Originally Posted by john65b
I just like the fact that they were $8 a piece, small, able to deliver constant required current (and yes, less than it's intended use powering a laptop) and extremely quiet.
Also able to produce deep bass when asked, just like a conventional power supply with a ton of capacitance.
Isn't this exactly what the OP asked?
Yes, and just like for the case of a classical transformer PSU, there are terms and conditions under which it will do what it says it will.
A SMPS is a vastly more complicated affair than a transformer PSU but in essence it works almost the same. In a SMPS, the equivalent of a 22000uF cap is divided between two potions of the circuit. Energy storage between mains half-cycles is handled by a lower capcitance but higher voltage cap in the primary circuit of the SMPS. The usual way is full-wave rectifying the mains voltage into the cap. Because there is no stray inductance to limit the inrush current as in a standard transformer PSU, there has to be considerable input filtering or you get all sorts of hash into the mains. However, because energy storage in capacitors increases with voltage squared, a smaller capacitor can be used.

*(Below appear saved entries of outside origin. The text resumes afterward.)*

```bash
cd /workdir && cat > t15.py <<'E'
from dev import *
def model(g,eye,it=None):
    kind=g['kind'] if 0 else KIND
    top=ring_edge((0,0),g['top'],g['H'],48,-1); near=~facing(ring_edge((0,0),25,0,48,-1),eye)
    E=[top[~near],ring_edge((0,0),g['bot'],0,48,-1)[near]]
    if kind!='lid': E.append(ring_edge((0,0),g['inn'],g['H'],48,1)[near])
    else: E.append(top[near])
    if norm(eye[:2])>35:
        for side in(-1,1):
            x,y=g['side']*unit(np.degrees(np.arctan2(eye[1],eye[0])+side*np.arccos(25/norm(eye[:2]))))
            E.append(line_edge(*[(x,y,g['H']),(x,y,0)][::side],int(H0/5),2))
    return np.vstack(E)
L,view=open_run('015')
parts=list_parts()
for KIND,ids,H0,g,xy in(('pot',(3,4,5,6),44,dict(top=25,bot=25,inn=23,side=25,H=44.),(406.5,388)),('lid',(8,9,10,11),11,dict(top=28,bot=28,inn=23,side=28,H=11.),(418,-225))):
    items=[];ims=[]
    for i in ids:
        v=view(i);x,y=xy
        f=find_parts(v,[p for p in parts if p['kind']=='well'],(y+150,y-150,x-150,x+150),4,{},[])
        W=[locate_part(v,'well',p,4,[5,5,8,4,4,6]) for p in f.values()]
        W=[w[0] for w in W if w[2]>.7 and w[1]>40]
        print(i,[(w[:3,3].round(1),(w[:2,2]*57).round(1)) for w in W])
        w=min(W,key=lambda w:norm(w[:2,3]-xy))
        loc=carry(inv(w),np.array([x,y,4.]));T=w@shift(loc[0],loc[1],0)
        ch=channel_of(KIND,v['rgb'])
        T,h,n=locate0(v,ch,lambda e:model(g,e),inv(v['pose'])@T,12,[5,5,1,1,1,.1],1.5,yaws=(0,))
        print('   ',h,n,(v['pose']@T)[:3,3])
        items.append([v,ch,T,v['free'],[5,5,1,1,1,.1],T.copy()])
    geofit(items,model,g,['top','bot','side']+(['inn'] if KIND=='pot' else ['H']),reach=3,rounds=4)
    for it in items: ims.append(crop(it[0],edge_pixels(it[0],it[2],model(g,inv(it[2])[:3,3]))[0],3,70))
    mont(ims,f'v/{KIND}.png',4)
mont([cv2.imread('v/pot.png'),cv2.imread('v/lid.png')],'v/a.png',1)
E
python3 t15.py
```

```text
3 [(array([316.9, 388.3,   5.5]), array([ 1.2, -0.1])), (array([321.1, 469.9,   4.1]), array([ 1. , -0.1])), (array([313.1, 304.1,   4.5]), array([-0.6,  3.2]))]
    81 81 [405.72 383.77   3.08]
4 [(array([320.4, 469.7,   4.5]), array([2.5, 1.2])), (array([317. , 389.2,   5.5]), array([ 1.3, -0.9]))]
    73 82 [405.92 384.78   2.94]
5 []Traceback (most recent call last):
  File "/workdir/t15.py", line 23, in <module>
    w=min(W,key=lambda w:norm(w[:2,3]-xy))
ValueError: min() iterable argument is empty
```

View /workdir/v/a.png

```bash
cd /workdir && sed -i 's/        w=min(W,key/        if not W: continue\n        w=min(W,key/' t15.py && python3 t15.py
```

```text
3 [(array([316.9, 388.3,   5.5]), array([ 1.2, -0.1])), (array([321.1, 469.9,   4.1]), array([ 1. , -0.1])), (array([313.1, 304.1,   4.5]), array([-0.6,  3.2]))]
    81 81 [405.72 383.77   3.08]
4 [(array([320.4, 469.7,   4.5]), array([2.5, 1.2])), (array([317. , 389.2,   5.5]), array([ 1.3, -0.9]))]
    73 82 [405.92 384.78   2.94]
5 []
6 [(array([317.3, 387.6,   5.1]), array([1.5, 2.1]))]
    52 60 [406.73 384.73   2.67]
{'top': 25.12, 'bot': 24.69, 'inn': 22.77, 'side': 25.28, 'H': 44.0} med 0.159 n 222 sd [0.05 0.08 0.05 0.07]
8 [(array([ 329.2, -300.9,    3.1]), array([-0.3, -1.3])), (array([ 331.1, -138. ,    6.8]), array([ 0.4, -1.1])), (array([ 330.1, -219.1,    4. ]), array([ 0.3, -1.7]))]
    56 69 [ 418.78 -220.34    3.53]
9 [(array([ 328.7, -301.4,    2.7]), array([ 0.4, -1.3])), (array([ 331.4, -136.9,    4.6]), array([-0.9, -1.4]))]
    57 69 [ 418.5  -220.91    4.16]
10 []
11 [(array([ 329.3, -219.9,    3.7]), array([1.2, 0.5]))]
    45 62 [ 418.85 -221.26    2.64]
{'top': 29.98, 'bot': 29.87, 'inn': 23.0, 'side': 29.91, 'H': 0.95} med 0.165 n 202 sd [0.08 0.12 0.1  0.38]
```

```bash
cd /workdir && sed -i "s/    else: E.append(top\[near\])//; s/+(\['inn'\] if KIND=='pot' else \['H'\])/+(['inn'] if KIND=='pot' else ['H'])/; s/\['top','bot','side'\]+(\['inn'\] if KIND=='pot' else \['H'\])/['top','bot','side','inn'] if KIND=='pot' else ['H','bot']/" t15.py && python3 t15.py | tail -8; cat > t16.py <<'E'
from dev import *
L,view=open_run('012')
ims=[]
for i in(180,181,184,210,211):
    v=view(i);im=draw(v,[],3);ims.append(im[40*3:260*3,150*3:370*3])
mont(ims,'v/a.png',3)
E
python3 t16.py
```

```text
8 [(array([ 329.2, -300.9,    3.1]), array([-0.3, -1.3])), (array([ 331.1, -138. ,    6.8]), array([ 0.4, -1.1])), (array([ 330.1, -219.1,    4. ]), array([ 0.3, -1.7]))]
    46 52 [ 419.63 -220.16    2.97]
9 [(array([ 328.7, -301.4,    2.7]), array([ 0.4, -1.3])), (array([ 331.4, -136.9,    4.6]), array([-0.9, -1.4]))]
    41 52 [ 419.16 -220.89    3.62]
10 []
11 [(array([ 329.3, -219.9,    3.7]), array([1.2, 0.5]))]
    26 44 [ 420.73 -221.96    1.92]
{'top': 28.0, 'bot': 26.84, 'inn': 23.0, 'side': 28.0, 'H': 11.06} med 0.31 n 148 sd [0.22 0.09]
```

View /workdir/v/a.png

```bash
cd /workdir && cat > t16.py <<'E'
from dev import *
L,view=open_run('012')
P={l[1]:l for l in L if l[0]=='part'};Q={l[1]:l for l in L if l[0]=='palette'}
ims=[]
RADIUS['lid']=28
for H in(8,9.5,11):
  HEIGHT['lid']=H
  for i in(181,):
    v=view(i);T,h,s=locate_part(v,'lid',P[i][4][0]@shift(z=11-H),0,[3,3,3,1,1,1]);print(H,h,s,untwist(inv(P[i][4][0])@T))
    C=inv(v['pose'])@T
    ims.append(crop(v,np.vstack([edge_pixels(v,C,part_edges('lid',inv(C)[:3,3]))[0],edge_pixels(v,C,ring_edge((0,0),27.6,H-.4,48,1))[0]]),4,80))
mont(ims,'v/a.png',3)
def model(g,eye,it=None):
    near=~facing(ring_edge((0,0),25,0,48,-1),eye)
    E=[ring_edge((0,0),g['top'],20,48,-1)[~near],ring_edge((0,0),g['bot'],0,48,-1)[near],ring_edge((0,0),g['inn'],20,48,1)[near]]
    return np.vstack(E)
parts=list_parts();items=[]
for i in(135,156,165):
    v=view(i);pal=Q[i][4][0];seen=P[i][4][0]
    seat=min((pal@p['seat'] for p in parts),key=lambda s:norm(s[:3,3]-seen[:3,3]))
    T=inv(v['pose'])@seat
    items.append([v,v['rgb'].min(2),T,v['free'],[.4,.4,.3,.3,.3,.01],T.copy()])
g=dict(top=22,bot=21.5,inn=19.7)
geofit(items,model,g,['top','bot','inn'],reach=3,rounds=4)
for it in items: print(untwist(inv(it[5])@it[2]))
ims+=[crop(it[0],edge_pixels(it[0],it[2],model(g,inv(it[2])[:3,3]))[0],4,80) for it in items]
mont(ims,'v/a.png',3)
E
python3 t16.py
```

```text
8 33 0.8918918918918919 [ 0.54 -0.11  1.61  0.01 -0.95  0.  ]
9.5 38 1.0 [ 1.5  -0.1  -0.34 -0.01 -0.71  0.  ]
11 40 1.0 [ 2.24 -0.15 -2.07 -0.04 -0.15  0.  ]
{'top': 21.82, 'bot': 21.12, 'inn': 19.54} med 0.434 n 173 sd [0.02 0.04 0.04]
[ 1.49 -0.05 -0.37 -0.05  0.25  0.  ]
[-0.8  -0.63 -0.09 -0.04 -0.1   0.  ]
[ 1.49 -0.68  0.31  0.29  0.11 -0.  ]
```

The voltage on the capacitor (which includes mains frequency x 2 ripple) is then 'chopped' into a HF waveform which, due to the high frequency, can efficiently pass through a very small transformer. On the other side of said transformer there is a fast rectifier and a filter cap.
The important part here is, you could in theory do away with the primary side capacitor, but then you would need the same order of size caps in the secondary as used in standard mains transformer type PSU.
If, however, you use regulation, then you can compensate for the 100/120Hz ripple in the primary side voltage, and then you need a much smaller capacitor because it has to hold charge for a far shorter time, namely, that between the periods of the conversion frequency.
This basic principle holds true for almost all SMPS topologies (and there are many). However, in the sace of a SMPS, you once again cannot even begin to disregard the filter caps and currents other than audio, that pass through them. SMPS filtering is perhaps the most demanding role an electrolytic cap can have, which is why fitting even high quality regular electrolytics in a SMPS output will usually result in them failing and exploding in a rather short time (sometimes seconds). If it was just audio currents going through them, this would certaily not be the case, which should tell you a lot.